体の調子が悪いときに病院に行くと、よくお医者さんが胸をトントンと叩いたりすることがあります。聴診器を当てるというのではなく、トントンと叩いているのですが、一体何をしているのでしょうか。

●昔からあった打診

もちろんただ単に、遊びたいとか、患者を触りたいとか、トントンしたいからやっているわけではありません。ましてやお医者さんごっこのように、何ちゃてお医者さんのフリをしているわけでもありません。
患者さんの胸をトントンと叩くのはきちんとした診察法で『打診』と呼ばれている方法です。

あれれ、そんな胸をトントンしたぐらいで症状がわかるのかよ!と疑問に思う方もいるかもしれません。

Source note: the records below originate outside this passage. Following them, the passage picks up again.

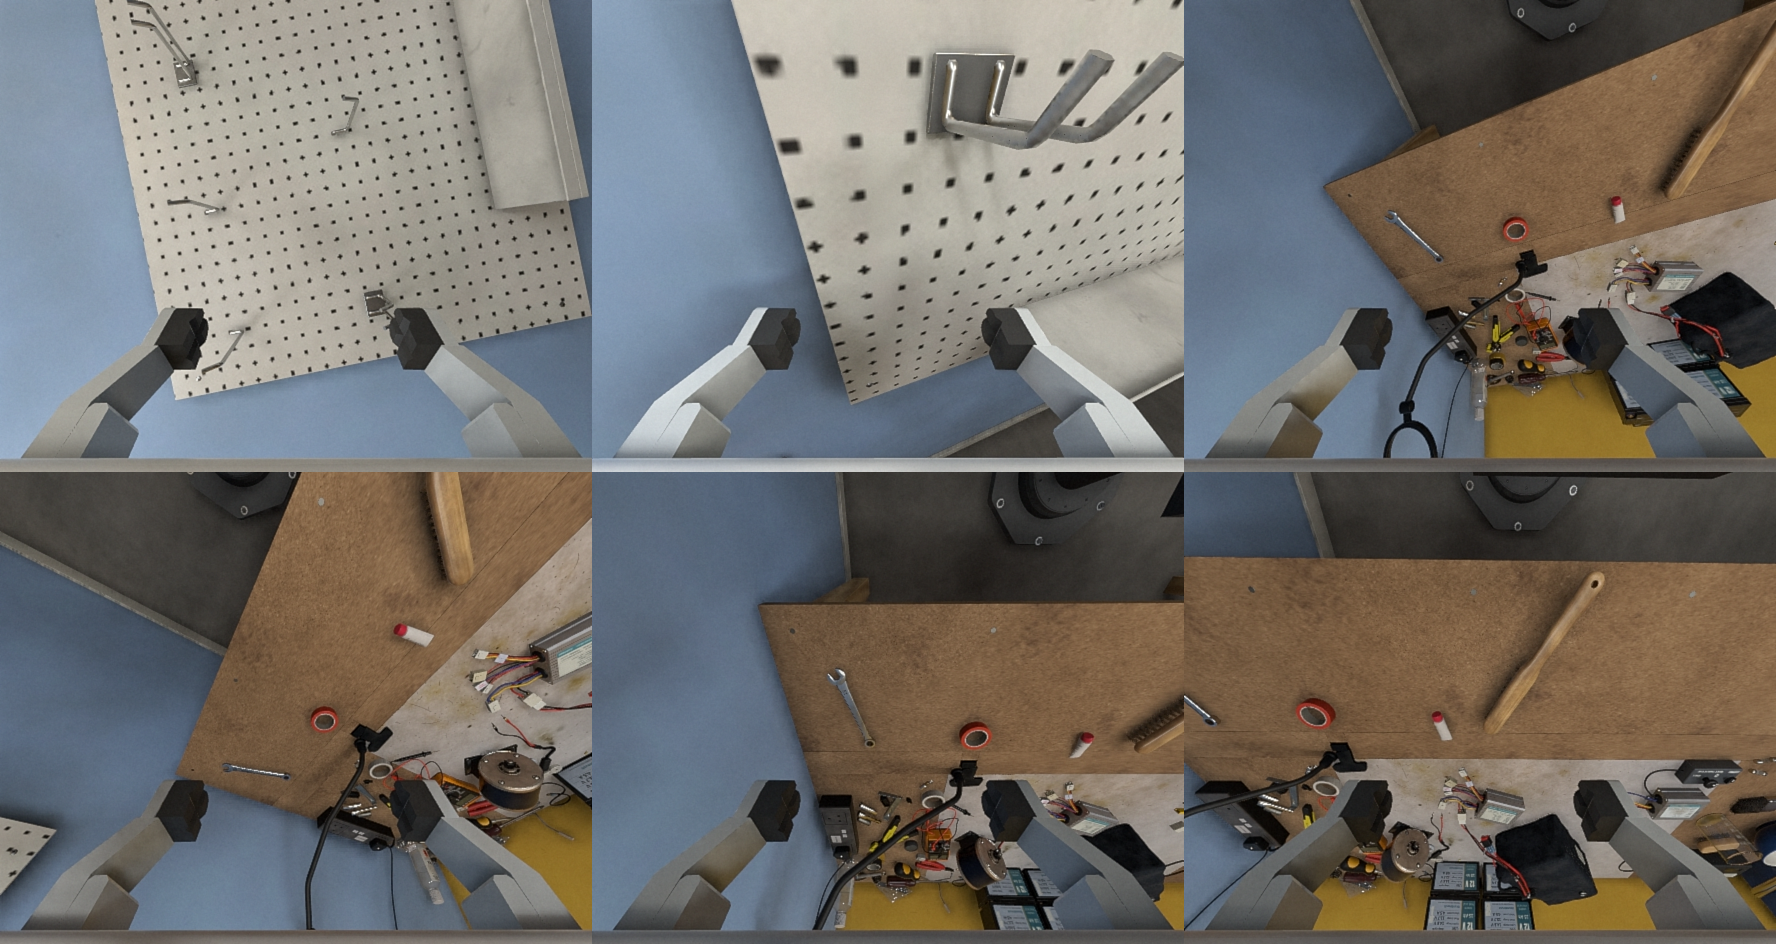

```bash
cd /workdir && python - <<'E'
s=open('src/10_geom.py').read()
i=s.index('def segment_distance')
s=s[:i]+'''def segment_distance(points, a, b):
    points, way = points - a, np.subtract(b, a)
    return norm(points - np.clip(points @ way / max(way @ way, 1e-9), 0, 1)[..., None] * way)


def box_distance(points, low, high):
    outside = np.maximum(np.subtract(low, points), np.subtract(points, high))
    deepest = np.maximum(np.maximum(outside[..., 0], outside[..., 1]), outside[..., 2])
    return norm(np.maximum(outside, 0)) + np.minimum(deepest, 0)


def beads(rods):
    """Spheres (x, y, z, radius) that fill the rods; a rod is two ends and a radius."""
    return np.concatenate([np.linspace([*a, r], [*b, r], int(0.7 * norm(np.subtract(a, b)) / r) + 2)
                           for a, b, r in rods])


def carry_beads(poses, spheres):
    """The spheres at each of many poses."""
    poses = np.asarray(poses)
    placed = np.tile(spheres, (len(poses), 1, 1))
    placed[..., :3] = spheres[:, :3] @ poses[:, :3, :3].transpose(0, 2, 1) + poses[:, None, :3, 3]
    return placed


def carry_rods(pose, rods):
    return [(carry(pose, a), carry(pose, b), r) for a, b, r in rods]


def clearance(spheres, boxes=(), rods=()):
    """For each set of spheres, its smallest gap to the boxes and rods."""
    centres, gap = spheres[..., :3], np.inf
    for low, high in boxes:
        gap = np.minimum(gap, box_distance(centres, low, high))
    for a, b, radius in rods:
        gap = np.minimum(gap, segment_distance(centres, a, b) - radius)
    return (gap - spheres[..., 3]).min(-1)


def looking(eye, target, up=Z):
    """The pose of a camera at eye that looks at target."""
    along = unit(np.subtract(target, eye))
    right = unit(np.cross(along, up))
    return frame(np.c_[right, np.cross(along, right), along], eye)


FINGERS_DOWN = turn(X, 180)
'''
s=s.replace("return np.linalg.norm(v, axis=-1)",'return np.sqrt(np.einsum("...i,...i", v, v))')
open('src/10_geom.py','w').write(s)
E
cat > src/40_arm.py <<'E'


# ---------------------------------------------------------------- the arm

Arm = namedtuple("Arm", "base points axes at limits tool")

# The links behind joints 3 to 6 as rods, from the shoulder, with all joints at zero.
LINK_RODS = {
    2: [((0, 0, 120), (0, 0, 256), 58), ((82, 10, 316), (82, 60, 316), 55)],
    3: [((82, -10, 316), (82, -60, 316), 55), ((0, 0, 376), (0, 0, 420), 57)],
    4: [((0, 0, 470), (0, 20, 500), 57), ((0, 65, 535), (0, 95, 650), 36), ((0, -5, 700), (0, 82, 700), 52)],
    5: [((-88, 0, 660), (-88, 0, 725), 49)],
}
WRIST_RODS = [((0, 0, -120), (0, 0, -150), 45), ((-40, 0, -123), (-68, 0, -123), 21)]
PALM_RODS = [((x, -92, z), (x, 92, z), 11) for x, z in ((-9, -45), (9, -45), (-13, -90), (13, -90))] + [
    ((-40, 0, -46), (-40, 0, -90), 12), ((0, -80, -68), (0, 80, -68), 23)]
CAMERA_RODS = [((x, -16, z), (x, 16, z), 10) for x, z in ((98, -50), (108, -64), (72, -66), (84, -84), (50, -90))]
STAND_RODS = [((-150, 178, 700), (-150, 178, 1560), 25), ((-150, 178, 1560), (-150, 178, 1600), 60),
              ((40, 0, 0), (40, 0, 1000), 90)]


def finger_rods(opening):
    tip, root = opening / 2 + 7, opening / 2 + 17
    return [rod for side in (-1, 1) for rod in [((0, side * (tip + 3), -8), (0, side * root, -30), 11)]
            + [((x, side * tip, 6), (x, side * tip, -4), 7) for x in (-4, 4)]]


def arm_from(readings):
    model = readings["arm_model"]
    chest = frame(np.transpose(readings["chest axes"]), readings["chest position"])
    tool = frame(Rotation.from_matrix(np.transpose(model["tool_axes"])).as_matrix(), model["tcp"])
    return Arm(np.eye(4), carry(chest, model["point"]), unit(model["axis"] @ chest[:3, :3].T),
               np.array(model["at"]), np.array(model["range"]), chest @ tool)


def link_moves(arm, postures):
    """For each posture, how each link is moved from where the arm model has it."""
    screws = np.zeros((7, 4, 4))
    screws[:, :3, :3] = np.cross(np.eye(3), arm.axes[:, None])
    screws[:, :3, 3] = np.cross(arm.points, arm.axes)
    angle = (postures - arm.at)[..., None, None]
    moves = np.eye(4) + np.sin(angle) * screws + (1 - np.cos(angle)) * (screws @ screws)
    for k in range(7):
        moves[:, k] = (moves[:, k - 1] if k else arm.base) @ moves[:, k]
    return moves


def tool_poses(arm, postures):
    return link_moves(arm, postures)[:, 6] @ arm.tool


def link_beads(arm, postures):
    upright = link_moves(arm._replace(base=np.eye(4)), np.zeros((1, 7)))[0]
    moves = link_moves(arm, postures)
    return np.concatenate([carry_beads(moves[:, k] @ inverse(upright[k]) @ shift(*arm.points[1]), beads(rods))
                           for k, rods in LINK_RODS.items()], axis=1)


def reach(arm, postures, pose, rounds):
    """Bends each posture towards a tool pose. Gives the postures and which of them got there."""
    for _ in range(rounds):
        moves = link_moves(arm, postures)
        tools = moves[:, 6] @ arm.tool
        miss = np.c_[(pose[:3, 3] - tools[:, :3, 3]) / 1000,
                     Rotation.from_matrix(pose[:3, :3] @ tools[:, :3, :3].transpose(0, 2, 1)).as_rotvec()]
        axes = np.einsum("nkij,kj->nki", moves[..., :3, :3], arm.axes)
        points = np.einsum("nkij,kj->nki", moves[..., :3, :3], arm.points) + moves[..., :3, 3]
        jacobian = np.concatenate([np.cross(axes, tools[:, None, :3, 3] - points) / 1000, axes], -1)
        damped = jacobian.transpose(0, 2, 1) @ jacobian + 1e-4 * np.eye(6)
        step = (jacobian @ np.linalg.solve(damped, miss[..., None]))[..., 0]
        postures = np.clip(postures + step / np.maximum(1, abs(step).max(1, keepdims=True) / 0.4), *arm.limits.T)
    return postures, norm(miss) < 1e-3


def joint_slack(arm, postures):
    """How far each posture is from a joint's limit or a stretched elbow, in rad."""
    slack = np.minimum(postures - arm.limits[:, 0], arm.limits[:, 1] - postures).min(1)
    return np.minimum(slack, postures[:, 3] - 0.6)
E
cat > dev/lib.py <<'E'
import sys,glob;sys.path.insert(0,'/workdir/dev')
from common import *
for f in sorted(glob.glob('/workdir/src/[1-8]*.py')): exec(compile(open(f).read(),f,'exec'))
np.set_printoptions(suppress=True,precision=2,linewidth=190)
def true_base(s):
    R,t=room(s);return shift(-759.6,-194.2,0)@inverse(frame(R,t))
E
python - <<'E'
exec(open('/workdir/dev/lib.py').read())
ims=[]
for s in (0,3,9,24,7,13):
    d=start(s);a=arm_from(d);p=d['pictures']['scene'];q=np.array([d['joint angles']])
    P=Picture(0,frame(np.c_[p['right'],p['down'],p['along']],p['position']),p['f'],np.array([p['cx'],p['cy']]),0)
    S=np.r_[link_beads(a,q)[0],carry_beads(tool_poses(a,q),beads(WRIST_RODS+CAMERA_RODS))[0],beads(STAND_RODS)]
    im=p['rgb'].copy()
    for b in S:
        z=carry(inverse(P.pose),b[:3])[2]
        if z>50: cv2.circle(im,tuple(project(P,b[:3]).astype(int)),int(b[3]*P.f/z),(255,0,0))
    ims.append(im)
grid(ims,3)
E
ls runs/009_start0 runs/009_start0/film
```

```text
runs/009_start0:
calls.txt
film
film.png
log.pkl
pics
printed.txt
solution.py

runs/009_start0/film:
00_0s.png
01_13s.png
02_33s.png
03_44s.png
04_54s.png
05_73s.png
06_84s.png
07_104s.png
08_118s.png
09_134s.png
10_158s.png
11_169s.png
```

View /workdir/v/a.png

実はこの打診には歴史がありまして、18世紀の半ばごろ、オランダにいたアウエンブルッガー医師が、酒場のおやじが酒樽をたたいて酒の残量を調べているのを見て考えついた診察法だといわれています。それがやがて、内科の診察法として伝えられるようになり、現在でも打診は診察の第一歩とも言われているくらいです。

●熟練した医師がやればスゴ技の診断法

いいかげんに叩いているようですが、実は指だ叩く位置は肺とその上部で、感触ではなくて音を聞くために行っています。
もし健康であるばあいは、肺の内部にはしっかりと空気が入っています。それをトントンと叩くことで空気の具合を聞き取って、以上の有無を判断しています。

本当にそんなトントンするだけで、病気がわかるのでしょうか。それだったら、医者だって苦労しないし、レントゲンを撮ったり血液検査をしなくたっていいじゃないかと思ったりします。
実際のところこの打診というのはどのくらいのものなのでしょうか。

実はトントンと患者の胸を叩くだけの打診ですが、熟練した経験豊富な医師であれば、それだけで肋膜炎や心臓肥大などをすぐに当てることができると言われています。まるで職人技ですね。
工事関係者が、構造物をトントンと叩いただけで、どこにどの程度のガタがきているのかがわかるとよく言いますが、まさにいろいろな経験、いろいろな音やケースを体験して身につけていくものなのかもしれません。

もっともそうはいっても、すべてのお医者さんがそんなに経験豊富な医師ばかりではありませんし、現在は打診はあくまでも目安ということで行われていて、そのあとレントゲンを撮ったり、血液検査などをしてしっかりと診断しています。検査技術がなかったり、しっかりとした診断機器がない時代であればともかく、現在は幸いなことに医療技術が発達し、画像診断や血液検査でいろいろな病気を診断することができます。